Дисциплина военная, обязательное отправление всех дневных служб, а так же, обязательное участие в военных действиях. Отправили к Папе посольство, чтобы братство госпитальеров узаконить как орден. И - должности, должности, должности: кто печатью заведует, кто казной, кто перепиской. А кому не досталось - милости просим, помогай больным, но чтобы все согласно уставу. Когда Танкред мне показал твое письмо, я уже одной ногой на корабле стоял. Остался тебя дожидаться. Потом меня Хаген разыскал, уговорил перебраться сюда к Лерну и Гарету.

- Я слышал, - Роберт обернулся к, прятавшемуся в густой тени Лерну, - ты тоже в плену побывал?

- О, совсем не долго. У турка Торик бея. Не слыхал про такого?

- Нет.

- Он только мое имя узнал - сразу в зиндан. Воду и лепешку раз в день на веревке спускали. Темно - сиди, отдыхай. Пока я там отсыпался, двоюродный дедушка за меня выкуп прислал. И меня под белы рученьки тотчас вернули родственнику. Дед встретил опухшего со сна, решил - с голоду. Облагодетельствовал. Родной человек!

Кстати, это он мне поведал, что над твоим золотом Большой Гуго как ворон вьется.

Только Соль с Гаретом его и удерживали. Гуго твою военную добычу давно бы в когтях утащил, да опасался Болдуина с Танкредом. Сам знаешь, Гуго у них был не в чести с самого начала. Зато Соль вхож и к тому и в другому. Тут-то мы с Гаретом и договорились твои деньги подальше увезти, чтобы глаза всяким родственникам и их прихвостням не мозолили.

Ты тогда и Гарета и Хагена вместе с Солем из Аскалона отправил. Соль их выходил.

Но почти половина твоего отряда погибла. Ясно стало - отрава. А кто отравил, пойди, дознайся. После известия о твоей смерти, остатки людей разбрелись.

Дознаваться стало некому. А Гарет, только в себя пришел, говорит: 'Живой Роберт.

Виденье мне было'. Знаем мы такие видения: в бреду, в горячке, что только не померещится. Он стоит на своем - живой! Итальянца, который с тобой в последний поиск уходил, и якобы чудом жив остался, выследил, расспросить хотел. Жаль, не получилось. Знаешь, Роберт, он так в твое спасение верил, что и мы засомневались.

Время смутное, постоянно какие-то слухи ходят: будто могучий рыцарь сто врагов победил, из плена ушел, и халифа басурманского в Иерусалим на веревке тащит.

Ерунда, конечно, а вдруг думаю это про тебя?

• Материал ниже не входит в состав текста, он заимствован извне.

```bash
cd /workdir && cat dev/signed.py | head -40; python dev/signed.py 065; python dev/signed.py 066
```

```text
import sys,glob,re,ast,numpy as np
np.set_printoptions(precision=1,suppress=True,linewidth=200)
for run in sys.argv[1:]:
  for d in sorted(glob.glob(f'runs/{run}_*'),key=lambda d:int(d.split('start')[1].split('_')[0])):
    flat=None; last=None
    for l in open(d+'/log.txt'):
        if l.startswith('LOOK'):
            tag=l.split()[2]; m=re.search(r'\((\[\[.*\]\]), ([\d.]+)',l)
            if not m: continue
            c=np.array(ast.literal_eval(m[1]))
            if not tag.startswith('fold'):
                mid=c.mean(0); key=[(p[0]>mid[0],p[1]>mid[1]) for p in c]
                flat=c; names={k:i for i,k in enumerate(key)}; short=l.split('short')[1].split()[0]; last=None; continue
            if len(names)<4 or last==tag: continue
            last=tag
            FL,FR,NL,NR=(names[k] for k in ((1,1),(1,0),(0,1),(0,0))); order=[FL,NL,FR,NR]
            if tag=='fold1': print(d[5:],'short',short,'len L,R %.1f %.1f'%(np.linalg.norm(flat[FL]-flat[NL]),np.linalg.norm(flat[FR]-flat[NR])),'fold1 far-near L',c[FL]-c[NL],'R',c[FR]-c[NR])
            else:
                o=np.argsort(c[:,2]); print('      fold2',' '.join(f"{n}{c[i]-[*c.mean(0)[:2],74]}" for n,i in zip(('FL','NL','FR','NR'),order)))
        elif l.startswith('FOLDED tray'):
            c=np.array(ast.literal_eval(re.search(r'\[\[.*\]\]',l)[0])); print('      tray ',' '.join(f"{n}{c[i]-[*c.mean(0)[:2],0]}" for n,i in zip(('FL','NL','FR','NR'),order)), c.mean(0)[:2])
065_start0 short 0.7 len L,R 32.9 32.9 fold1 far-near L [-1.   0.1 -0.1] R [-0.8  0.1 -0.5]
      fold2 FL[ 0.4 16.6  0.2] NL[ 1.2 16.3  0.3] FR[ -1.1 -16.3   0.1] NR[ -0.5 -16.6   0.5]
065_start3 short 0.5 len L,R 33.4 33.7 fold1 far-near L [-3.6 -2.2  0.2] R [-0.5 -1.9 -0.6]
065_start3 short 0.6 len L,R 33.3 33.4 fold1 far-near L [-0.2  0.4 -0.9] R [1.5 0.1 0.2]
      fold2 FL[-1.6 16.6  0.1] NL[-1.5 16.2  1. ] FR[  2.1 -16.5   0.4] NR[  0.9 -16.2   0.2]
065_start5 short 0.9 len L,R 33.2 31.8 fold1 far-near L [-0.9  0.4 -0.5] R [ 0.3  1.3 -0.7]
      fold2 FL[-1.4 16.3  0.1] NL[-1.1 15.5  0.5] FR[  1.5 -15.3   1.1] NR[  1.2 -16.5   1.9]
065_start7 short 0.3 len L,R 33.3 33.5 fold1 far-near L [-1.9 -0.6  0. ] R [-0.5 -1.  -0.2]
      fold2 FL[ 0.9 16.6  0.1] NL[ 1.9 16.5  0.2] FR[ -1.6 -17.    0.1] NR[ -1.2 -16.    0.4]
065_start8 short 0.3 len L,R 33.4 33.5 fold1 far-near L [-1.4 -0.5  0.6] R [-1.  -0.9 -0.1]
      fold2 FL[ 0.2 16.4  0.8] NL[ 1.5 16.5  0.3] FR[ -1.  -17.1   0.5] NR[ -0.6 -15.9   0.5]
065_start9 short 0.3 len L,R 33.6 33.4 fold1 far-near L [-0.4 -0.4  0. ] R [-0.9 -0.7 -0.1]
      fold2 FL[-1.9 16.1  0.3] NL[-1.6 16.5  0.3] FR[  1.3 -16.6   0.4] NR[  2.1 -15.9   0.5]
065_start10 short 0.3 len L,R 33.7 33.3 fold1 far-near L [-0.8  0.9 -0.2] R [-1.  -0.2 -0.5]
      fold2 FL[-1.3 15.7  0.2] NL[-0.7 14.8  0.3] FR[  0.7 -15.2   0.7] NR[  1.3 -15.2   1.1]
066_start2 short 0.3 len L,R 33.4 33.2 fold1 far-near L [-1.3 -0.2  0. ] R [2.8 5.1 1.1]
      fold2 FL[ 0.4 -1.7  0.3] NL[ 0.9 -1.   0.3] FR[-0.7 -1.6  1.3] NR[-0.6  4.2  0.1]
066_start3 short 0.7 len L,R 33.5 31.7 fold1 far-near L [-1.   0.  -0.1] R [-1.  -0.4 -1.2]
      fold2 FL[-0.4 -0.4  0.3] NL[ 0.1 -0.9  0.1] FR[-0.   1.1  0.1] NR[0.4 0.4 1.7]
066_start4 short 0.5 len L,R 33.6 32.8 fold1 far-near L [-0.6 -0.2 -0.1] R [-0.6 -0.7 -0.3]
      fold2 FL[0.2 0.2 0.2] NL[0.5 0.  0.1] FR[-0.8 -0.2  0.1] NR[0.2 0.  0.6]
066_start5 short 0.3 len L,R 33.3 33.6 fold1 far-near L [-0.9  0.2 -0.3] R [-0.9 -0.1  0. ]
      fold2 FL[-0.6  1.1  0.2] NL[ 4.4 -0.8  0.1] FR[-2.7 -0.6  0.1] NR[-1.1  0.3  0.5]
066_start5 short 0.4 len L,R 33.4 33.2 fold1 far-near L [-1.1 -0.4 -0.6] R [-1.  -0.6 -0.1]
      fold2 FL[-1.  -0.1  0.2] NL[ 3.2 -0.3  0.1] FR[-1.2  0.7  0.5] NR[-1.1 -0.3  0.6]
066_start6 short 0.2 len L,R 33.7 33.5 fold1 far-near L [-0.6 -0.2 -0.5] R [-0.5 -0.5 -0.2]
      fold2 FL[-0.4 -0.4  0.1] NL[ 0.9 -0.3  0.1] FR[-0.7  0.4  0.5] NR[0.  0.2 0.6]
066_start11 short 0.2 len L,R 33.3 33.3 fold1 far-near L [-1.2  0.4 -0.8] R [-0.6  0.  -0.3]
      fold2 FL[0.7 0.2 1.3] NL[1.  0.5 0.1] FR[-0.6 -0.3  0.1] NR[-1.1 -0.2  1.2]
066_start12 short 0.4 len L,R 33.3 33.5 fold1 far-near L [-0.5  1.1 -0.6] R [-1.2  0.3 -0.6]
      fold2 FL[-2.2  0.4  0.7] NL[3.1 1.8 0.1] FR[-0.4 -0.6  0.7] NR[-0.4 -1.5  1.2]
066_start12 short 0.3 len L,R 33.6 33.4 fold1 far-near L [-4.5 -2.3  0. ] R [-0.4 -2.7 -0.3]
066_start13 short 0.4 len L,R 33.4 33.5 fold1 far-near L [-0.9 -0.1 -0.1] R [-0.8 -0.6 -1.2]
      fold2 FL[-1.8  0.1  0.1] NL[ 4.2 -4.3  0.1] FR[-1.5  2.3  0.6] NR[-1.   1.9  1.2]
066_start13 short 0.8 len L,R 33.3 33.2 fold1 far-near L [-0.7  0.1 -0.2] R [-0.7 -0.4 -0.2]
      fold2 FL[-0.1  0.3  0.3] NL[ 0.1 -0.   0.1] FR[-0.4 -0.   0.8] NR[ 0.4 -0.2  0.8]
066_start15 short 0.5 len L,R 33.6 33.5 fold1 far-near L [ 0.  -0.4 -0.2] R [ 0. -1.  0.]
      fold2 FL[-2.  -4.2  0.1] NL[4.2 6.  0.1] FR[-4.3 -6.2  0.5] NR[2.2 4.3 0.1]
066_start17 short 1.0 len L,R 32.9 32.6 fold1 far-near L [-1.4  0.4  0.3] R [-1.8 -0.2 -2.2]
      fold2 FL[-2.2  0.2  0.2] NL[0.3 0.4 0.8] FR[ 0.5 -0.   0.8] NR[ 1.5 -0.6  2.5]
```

Мало ли кто, кого хоронил? И хоронил ли вообще…

- У того итальянца, - подал голос Гарет, - на роже было написано, что он и родную мать хоронить не станет, так бросит.

- Наняли мы с Гаретом корабль и - в Венецию. Выбрали тихий, неприметный банкирский дом, все с ними обговорили. Я уже собирался в Геннегау, когда нас нашло письмо Соля о твоем возвращении. Гарет прыгал как мальчишка: 'Я говорил! Я говорил!' И тут начались непонятки. Все вроде тихо, мирно, только битым затылком чувствую - петля вокруг нас затягивается. Копошится кто-то за спиной, шушукается.

А по лопаткам - мороз. Зачем лишний раз рисковать? По дороге домой меня могли ждать, в Иерусалиме - подавно. И двинули мы на Кипр. Перед самым отплытием, я разыскал Гвидо Сальеджи и передал для тебя деньги. Тот же Гвидо мне обиняками и недомолвками, но подробно рассказал всю интригу брата вашего Филиппа, относительно выкупа. С Гвидо я передал приглашение посетить нас на благословенном острове, принадлежащем правда Византии, но вполне крестоносном.